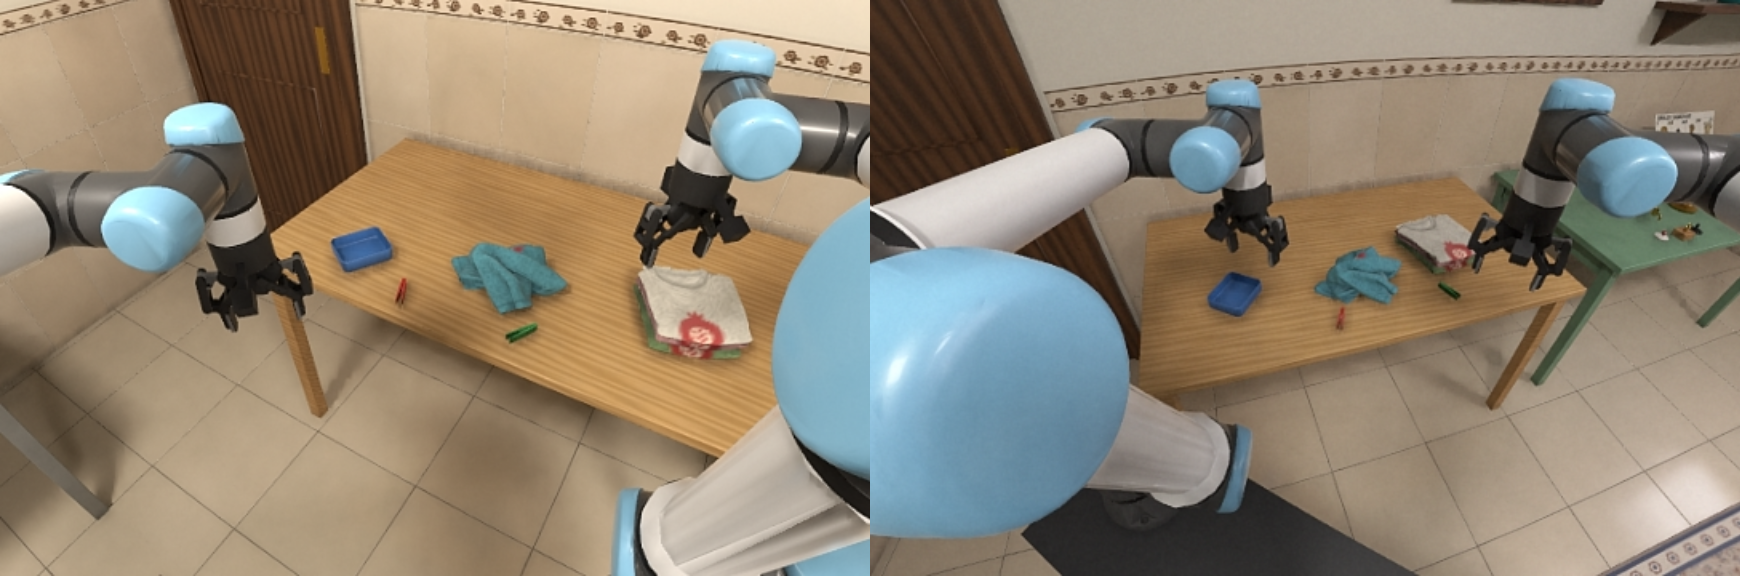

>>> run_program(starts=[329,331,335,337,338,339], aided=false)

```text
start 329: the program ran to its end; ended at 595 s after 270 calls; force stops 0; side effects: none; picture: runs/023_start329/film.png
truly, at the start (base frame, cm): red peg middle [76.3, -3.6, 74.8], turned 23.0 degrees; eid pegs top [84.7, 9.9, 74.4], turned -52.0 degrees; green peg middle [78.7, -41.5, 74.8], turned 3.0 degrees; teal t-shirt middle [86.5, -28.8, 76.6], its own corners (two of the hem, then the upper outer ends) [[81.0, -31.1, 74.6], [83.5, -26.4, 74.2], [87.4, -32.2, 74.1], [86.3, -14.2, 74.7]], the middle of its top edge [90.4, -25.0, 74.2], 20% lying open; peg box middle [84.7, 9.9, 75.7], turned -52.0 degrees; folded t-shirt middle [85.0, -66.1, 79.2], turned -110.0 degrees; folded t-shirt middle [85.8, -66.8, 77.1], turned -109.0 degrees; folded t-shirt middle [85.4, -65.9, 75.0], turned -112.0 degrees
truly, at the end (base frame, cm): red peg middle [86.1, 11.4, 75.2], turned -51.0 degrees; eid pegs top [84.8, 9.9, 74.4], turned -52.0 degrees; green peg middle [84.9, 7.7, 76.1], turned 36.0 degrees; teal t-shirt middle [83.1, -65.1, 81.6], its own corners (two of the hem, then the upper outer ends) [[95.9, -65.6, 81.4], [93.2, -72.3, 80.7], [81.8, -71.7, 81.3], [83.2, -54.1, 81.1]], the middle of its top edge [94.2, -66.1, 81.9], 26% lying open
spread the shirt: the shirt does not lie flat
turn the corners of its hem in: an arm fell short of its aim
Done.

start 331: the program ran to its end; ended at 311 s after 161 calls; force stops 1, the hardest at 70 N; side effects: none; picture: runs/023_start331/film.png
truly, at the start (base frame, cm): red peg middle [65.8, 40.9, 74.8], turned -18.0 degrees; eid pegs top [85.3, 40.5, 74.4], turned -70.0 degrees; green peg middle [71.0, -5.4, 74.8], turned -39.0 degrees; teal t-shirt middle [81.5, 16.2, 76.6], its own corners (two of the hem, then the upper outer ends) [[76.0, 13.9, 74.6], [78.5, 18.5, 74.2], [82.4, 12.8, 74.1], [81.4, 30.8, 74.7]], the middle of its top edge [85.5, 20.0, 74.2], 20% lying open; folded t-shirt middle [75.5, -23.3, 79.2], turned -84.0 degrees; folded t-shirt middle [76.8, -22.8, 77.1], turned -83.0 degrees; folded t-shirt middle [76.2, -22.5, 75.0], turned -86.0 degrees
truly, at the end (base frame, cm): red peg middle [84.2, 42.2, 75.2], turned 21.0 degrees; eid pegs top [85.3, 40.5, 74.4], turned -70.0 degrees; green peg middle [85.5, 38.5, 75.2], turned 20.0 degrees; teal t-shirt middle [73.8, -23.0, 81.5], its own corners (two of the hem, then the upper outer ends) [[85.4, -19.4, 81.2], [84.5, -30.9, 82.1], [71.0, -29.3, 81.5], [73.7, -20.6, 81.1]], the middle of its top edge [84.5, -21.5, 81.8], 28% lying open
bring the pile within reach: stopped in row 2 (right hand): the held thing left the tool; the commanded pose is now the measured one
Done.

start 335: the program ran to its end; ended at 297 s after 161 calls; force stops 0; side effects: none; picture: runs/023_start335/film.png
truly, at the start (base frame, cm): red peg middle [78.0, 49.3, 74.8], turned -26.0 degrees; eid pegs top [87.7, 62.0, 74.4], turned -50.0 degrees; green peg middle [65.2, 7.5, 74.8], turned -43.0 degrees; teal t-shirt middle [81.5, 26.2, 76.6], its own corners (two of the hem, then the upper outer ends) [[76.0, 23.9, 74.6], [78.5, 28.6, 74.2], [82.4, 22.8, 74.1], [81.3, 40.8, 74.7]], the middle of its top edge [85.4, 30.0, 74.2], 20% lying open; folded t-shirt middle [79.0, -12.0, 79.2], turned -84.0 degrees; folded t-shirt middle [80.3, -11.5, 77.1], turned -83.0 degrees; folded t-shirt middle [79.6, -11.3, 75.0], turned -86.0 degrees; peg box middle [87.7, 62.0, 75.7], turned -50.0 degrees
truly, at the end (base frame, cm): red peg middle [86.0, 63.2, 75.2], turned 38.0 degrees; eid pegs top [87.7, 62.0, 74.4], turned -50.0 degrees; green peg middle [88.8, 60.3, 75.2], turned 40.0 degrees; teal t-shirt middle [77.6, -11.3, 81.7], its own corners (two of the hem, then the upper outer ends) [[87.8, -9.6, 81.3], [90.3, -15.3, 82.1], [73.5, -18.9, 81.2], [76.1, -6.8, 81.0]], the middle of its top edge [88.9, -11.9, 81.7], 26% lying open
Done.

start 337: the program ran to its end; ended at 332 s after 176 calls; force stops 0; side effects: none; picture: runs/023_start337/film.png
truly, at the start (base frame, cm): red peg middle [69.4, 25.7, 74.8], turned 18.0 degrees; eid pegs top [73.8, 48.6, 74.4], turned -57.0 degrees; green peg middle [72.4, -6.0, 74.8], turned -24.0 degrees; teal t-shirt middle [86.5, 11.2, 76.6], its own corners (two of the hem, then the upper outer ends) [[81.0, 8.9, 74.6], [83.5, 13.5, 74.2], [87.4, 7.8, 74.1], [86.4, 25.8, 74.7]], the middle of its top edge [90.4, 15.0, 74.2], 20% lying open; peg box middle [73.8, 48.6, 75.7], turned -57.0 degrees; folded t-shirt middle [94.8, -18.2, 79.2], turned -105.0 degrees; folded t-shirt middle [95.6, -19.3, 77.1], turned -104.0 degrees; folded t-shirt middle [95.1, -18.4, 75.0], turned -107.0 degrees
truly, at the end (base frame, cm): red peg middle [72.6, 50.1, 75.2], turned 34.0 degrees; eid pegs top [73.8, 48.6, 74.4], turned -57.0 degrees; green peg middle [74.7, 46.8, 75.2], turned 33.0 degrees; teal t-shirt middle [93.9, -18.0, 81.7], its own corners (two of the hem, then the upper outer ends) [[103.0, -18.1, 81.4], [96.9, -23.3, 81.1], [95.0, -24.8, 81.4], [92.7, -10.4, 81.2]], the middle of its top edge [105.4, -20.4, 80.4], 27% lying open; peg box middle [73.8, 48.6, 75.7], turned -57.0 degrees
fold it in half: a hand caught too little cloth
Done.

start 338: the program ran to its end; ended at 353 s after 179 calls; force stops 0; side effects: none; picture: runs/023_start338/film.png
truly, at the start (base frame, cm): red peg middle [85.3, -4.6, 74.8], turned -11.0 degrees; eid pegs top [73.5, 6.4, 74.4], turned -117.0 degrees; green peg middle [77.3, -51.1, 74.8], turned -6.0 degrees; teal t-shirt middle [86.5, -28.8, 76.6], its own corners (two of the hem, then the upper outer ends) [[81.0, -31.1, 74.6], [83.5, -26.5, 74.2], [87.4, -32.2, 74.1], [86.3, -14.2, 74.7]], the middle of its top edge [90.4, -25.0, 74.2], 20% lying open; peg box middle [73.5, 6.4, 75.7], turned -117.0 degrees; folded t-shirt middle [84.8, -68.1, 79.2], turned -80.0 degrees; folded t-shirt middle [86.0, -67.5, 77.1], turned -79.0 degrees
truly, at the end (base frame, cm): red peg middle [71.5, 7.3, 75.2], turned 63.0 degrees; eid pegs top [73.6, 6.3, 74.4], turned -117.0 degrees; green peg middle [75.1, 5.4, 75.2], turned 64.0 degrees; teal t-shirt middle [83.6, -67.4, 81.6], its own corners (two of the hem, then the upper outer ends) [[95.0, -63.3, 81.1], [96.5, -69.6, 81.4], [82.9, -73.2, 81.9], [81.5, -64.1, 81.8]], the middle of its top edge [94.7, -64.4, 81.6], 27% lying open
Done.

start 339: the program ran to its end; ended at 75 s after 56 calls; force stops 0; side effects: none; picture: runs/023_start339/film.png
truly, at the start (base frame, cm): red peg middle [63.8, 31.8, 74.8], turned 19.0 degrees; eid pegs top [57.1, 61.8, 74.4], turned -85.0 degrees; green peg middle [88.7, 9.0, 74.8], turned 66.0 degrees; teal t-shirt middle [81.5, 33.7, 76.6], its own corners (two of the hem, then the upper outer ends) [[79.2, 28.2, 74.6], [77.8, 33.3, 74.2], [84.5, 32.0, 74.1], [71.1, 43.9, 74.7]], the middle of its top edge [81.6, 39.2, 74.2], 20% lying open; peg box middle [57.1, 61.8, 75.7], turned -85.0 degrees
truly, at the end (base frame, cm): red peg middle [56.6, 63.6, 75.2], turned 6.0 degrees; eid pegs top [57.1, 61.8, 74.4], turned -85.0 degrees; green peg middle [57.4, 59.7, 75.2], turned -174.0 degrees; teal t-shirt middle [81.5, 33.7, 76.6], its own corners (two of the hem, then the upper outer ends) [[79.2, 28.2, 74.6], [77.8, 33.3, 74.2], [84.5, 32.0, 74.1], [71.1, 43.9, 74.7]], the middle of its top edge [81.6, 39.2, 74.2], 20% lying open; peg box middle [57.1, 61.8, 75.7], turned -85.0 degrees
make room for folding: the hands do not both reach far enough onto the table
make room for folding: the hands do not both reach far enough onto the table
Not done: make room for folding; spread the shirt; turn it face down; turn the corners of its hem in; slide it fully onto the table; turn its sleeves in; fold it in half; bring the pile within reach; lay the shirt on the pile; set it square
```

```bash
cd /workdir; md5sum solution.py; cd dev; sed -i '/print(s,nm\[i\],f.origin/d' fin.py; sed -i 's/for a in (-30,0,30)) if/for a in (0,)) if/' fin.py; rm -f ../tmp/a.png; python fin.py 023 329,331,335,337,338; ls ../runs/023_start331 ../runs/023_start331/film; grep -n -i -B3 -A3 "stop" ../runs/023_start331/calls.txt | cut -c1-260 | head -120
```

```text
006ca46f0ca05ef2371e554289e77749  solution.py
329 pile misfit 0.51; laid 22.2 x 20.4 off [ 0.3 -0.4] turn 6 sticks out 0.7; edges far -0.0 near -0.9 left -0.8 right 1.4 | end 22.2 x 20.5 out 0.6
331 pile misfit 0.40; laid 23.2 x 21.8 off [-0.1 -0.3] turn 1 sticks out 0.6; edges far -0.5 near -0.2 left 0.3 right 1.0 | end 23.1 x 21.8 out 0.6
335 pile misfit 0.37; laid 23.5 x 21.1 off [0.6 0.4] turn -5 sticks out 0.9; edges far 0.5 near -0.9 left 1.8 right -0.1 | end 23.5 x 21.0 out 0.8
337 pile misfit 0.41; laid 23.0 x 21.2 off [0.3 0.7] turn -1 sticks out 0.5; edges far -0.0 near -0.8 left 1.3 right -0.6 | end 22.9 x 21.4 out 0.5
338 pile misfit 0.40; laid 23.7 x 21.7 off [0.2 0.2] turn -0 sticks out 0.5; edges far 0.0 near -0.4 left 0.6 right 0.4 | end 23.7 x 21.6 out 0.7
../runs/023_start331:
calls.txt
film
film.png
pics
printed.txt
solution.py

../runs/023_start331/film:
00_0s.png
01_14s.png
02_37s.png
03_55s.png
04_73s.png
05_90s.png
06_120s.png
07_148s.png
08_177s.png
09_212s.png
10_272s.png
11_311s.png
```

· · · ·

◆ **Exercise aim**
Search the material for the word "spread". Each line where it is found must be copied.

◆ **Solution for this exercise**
spread the shirt: the shirt does not lie flat
Not done: make room for folding; spread the shirt; turn it face down; turn the corners of its hem in; slide it fully onto the table; turn its sleeves in; fold it in half; bring the pile within reach; lay the shirt on the pile; set it square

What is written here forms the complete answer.